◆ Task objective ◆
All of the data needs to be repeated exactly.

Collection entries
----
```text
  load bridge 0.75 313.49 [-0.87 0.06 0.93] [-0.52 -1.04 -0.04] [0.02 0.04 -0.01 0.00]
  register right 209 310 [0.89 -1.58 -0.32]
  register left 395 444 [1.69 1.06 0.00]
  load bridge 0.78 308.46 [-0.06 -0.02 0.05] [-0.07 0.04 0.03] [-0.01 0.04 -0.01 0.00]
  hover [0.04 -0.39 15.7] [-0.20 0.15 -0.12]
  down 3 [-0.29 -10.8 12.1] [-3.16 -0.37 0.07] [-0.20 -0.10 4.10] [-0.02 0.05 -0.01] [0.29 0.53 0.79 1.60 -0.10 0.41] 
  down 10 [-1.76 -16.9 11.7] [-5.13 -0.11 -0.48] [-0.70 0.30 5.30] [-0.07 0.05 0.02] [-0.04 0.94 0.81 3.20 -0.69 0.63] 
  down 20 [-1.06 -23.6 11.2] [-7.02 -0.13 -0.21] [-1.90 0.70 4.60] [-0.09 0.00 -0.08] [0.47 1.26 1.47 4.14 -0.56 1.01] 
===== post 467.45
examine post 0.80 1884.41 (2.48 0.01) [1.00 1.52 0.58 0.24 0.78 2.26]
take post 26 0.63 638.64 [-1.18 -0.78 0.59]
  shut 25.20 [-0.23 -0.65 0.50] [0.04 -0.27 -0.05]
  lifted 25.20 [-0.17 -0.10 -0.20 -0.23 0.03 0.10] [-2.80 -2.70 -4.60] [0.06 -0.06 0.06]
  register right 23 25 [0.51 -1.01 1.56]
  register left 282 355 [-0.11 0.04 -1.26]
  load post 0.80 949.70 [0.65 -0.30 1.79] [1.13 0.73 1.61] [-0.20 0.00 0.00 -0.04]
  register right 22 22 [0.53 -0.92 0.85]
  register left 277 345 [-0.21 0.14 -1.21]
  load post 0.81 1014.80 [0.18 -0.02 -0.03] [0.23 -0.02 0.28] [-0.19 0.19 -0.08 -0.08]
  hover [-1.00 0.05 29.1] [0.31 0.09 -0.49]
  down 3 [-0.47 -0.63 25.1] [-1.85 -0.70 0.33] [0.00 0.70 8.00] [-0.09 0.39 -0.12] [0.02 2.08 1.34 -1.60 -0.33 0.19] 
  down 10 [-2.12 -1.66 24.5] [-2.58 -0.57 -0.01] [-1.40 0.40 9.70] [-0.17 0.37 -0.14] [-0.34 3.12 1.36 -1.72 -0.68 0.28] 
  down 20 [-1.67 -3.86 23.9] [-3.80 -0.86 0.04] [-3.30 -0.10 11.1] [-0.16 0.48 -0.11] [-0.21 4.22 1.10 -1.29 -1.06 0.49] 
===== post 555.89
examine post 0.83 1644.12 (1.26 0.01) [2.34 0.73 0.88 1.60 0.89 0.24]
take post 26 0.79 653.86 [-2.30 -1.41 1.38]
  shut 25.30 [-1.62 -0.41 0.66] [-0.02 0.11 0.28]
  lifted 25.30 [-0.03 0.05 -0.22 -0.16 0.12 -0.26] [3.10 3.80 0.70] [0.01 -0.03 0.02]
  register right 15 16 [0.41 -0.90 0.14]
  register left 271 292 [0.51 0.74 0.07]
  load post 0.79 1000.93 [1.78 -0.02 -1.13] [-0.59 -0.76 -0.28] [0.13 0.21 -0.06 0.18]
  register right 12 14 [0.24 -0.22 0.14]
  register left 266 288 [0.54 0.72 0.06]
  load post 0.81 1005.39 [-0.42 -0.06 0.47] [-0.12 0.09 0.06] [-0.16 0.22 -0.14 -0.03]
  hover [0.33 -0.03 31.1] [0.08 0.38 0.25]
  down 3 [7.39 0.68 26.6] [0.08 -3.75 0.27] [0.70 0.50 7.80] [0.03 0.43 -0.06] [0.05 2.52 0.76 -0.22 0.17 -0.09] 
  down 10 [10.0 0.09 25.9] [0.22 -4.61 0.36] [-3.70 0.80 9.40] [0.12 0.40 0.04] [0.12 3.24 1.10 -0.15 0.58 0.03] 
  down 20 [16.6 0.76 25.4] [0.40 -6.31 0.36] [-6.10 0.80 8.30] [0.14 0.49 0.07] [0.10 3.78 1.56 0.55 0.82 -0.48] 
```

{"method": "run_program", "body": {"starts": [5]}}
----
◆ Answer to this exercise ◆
```text
  load bridge 0.75 313.49 [-0.87 0.06 0.93] [-0.52 -1.04 -0.04] [0.02 0.04 -0.01 0.00]
  register right 209 310 [0.89 -1.58 -0.32]
  register left 395 444 [1.69 1.06 0.00]
  load bridge 0.78 308.46 [-0.06 -0.02 0.05] [-0.07 0.04 0.03] [-0.01 0.04 -0.01 0.00]
  hover [0.04 -0.39 15.7] [-0.20 0.15 -0.12]
  down 3 [-0.29 -10.8 12.1] [-3.16 -0.37 0.07] [-0.20 -0.10 4.10] [-0.02 0.05 -0.01] [0.29 0.53 0.79 1.60 -0.10 0.41] 
  down 10 [-1.76 -16.9 11.7] [-5.13 -0.11 -0.48] [-0.70 0.30 5.30] [-0.07 0.05 0.02] [-0.04 0.94 0.81 3.20 -0.69 0.63] 
  down 20 [-1.06 -23.6 11.2] [-7.02 -0.13 -0.21] [-1.90 0.70 4.60] [-0.09 0.00 -0.08] [0.47 1.26 1.47 4.14 -0.56 1.01] 
===== post 467.45
examine post 0.80 1884.41 (2.48 0.01) [1.00 1.52 0.58 0.24 0.78 2.26]
take post 26 0.63 638.64 [-1.18 -0.78 0.59]
  shut 25.20 [-0.23 -0.65 0.50] [0.04 -0.27 -0.05]
  lifted 25.20 [-0.17 -0.10 -0.20 -0.23 0.03 0.10] [-2.80 -2.70 -4.60] [0.06 -0.06 0.06]
  register right 23 25 [0.51 -1.01 1.56]
  register left 282 355 [-0.11 0.04 -1.26]
  load post 0.80 949.70 [0.65 -0.30 1.79] [1.13 0.73 1.61] [-0.20 0.00 0.00 -0.04]
  register right 22 22 [0.53 -0.92 0.85]
  register left 277 345 [-0.21 0.14 -1.21]
  load post 0.81 1014.80 [0.18 -0.02 -0.03] [0.23 -0.02 0.28] [-0.19 0.19 -0.08 -0.08]
  hover [-1.00 0.05 29.1] [0.31 0.09 -0.49]
  down 3 [-0.47 -0.63 25.1] [-1.85 -0.70 0.33] [0.00 0.70 8.00] [-0.09 0.39 -0.12] [0.02 2.08 1.34 -1.60 -0.33 0.19] 
  down 10 [-2.12 -1.66 24.5] [-2.58 -0.57 -0.01] [-1.40 0.40 9.70] [-0.17 0.37 -0.14] [-0.34 3.12 1.36 -1.72 -0.68 0.28] 
  down 20 [-1.67 -3.86 23.9] [-3.80 -0.86 0.04] [-3.30 -0.10 11.1] [-0.16 0.48 -0.11] [-0.21 4.22 1.10 -1.29 -1.06 0.49] 
===== post 555.89
examine post 0.83 1644.12 (1.26 0.01) [2.34 0.73 0.88 1.60 0.89 0.24]
take post 26 0.79 653.86 [-2.30 -1.41 1.38]
  shut 25.30 [-1.62 -0.41 0.66] [-0.02 0.11 0.28]
  lifted 25.30 [-0.03 0.05 -0.22 -0.16 0.12 -0.26] [3.10 3.80 0.70] [0.01 -0.03 0.02]
  register right 15 16 [0.41 -0.90 0.14]
  register left 271 292 [0.51 0.74 0.07]
  load post 0.79 1000.93 [1.78 -0.02 -1.13] [-0.59 -0.76 -0.28] [0.13 0.21 -0.06 0.18]
  register right 12 14 [0.24 -0.22 0.14]
  register left 266 288 [0.54 0.72 0.06]
  load post 0.81 1005.39 [-0.42 -0.06 0.47] [-0.12 0.09 0.06] [-0.16 0.22 -0.14 -0.03]
  hover [0.33 -0.03 31.1] [0.08 0.38 0.25]
  down 3 [7.39 0.68 26.6] [0.08 -3.75 0.27] [0.70 0.50 7.80] [0.03 0.43 -0.06] [0.05 2.52 0.76 -0.22 0.17 -0.09] 
  down 10 [10.0 0.09 25.9] [0.22 -4.61 0.36] [-3.70 0.80 9.40] [0.12 0.40 0.04] [0.12 3.24 1.10 -0.15 0.58 0.03] 
  down 20 [16.6 0.76 25.4] [0.40 -6.31 0.36] [-6.10 0.80 8.30] [0.14 0.49 0.07] [0.10 3.78 1.56 0.55 0.82 -0.48] 
```

{"method": "run_program", "body": {"starts": [5]}}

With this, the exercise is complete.